Wednesday, October 11, 2006

Dire Predictions and the New Realities

John Greer starts and ends with peak oil, but the route he takes in between exposes a dream picture hung in front of a window to hide poverty.

Greer does a great job of entertaining with analogy as he points out what he calls Hallucinated Wealth.

He got me thinking along the same lines.

The "let them eat cake" economic statistics and political pronouncements hide and disguise the unraveling real economy. Crashes of one bubble lead to the immediate inflation of the next bubble. Each bubble is of necessity created a bit larger and more unstable than the prior one.

The old saying that a broken clock is right two times a days is frustrating those of clear vision. They pronounce the end of a bubble and position themselves to profit from the pop, and frequently do make huge profits.

The problem is encountered in retaining the profits. Because their clear vision has shown them the bubble rests on a house of cards, they expect the bubble's burst to blow down the weak structure supporting it. They then bet accordingly.

A new bubbles emergence lifts the weakened house of cards structure and the new imbalance comes into play.

Greer's analysis is good and worth considering. My potential disagreement would come in the effects to be wrought by the collapse of the industrial age - or as he views it the slow decline back to an agrarian society.

I think there will be disruptions along the route to the Netcohort Society. I also believe that scarcity does not have to be a cause of decline, but necessity will once more become the mother of invention. The delay of minor necessity by government intervention and reality cloaking only increases the size of disruptions along the route.

Such as price controls that lead to scarcity without a financial incentive to solve the problem.

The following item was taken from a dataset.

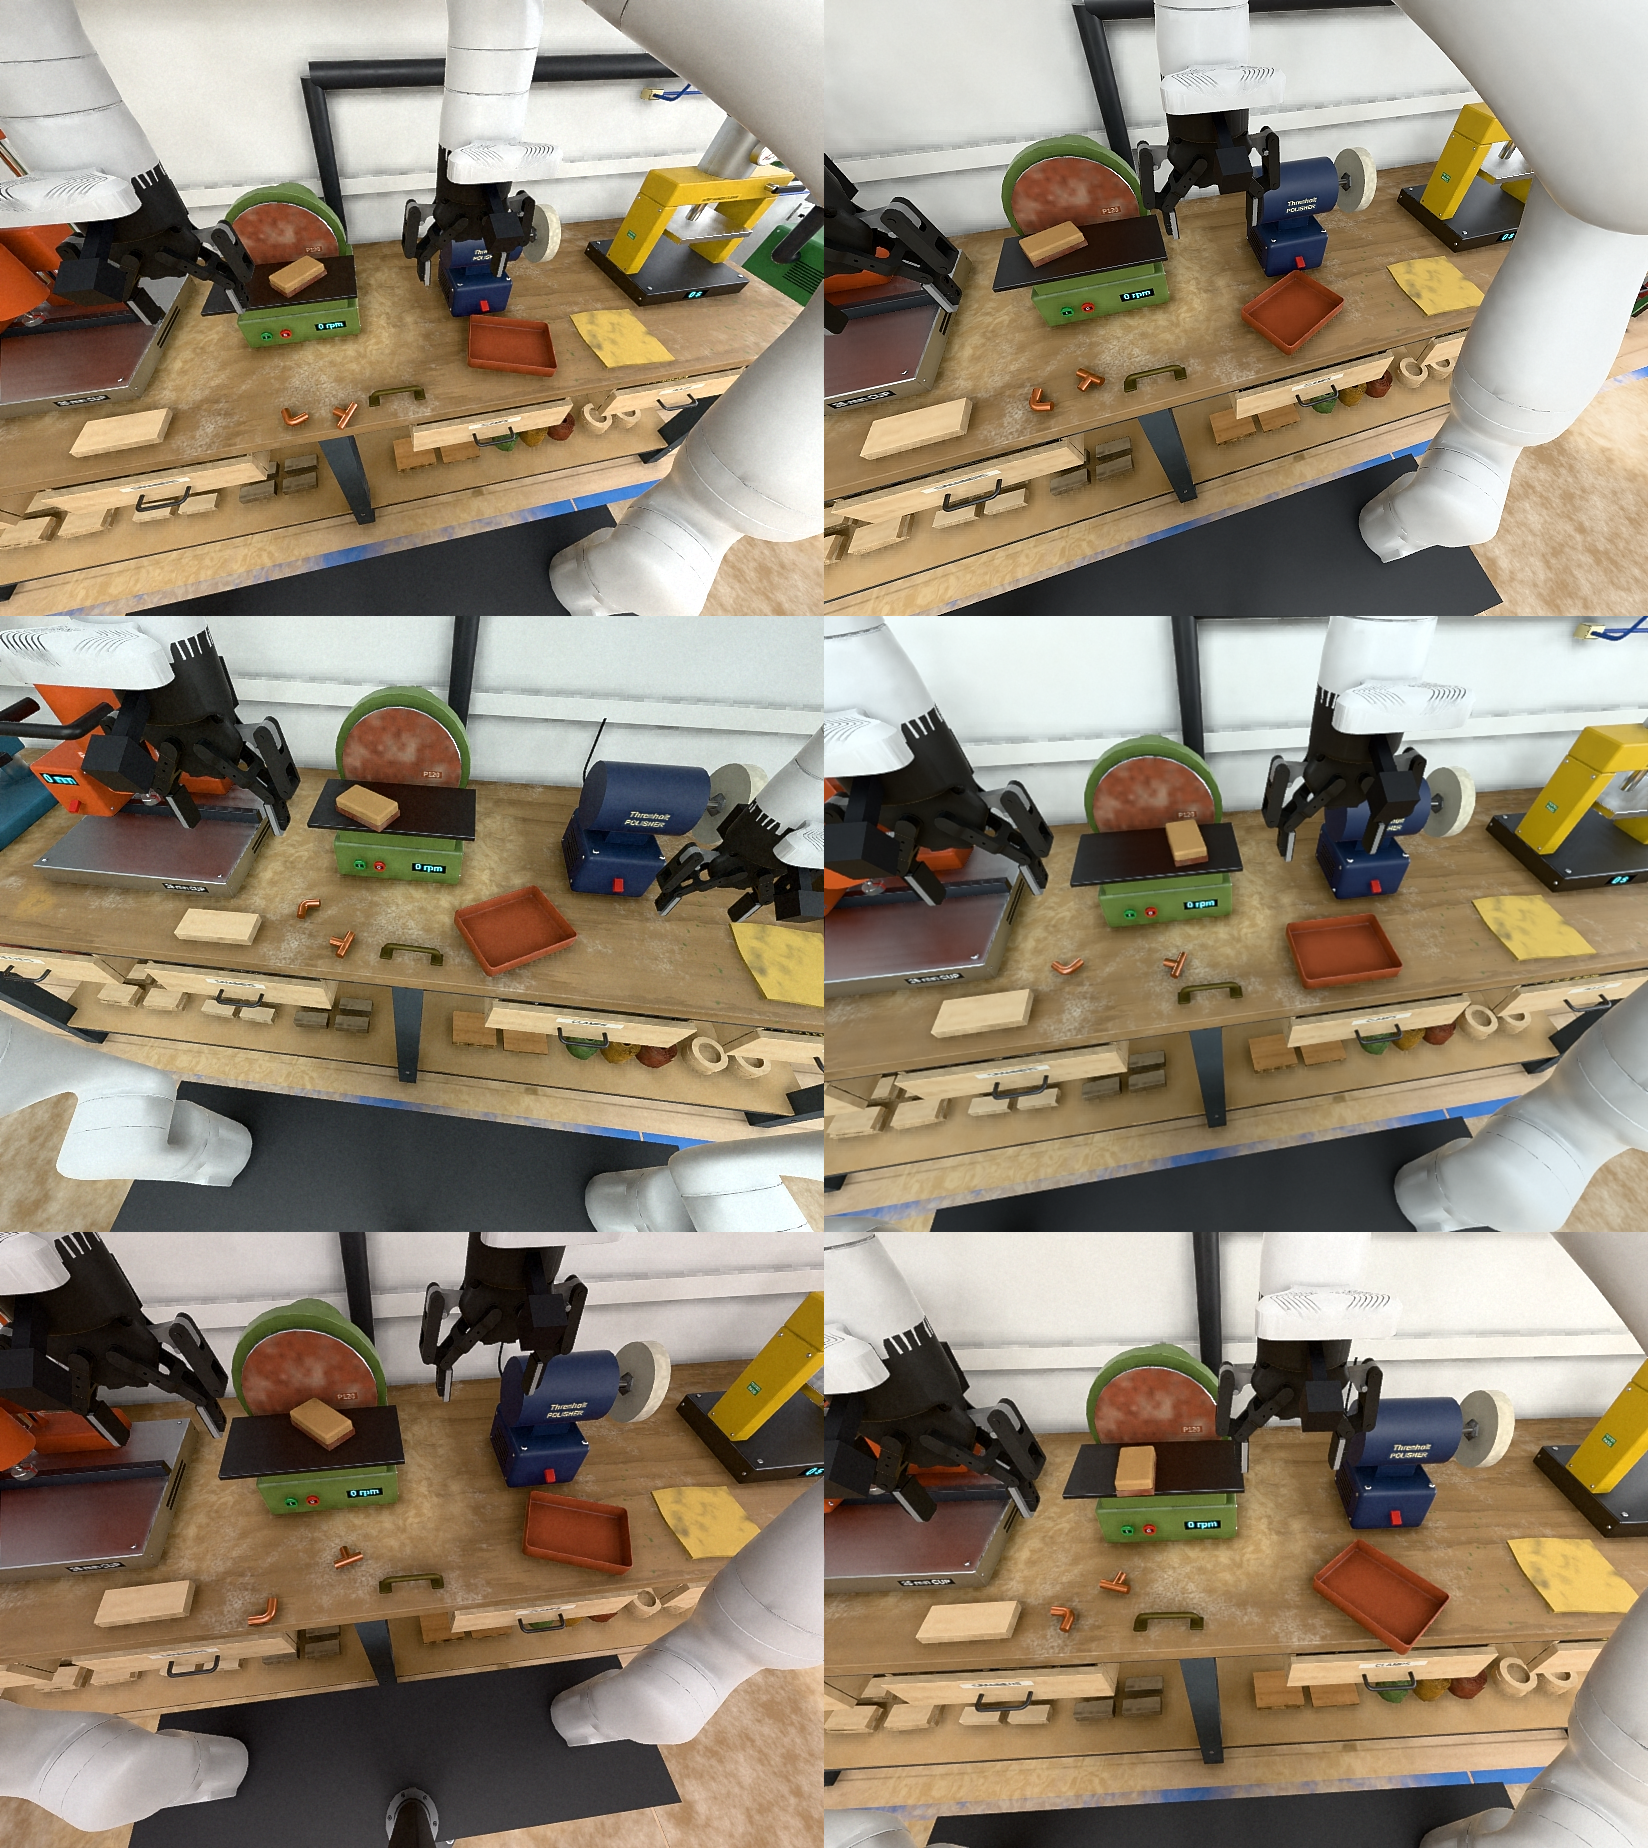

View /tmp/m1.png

In the late 1700s Thomas Malthus talked about earth's population overcoming its ability to feed itself. At this point the inventions and revelations leading to the industrial age were already in place. Industrial farming had the capability to feed a growing world.

While the capabilities to feed a world are in place, government interventions still prevent distribution of edible wealth.

In 1801 when Jacquard invented the first programmable production tool, the seeds were planted for an era beyond the industrial age. That this new era has been delayed so long is the result of factors buried within the industrial age itself.

Industrialization promotes the satisfaction of wants on a general scale. Specific needs are not addressed as the economies of production are in huge runs of one size fits all solutions. Huge bureaucracies became the norm, as size enabled the efficient methods of central control.

This has been a bad fit for human society as individualism and seeking of personal satisfaction is at the core of humanity. Greer's comments (remember John Greer) on peak oil correspond with the deflation, or a possible implosion, of the industrial age.

We do not have to return to a past era now that the declining age is weak.

The individual is being empowered by technology. Technology is similarly empowering small and mobile Netcohort teams to craft solutions on a small scale while retaining the incentives necessary to inspire creativity.

In is not just the industrial age that is passing, it is the age of HUGE that is dying. Internationally powerful corporations, governments, systems - they are all finally obsolete. Of course their death throes will be dangerous.

If we must have a historical model to describe the future let's return to the Renaissance.

The Netcohort will travel to the most accommodating location to practice their economic mercenary arts. These creative solution finders already function in a similar fashion just as the free lances and condotta were selected to work under their own captains.

The peak of resource based cheap energy may be upon us - but it does not necessitate a return to a drab and overworked existence.

The future may be quite bright.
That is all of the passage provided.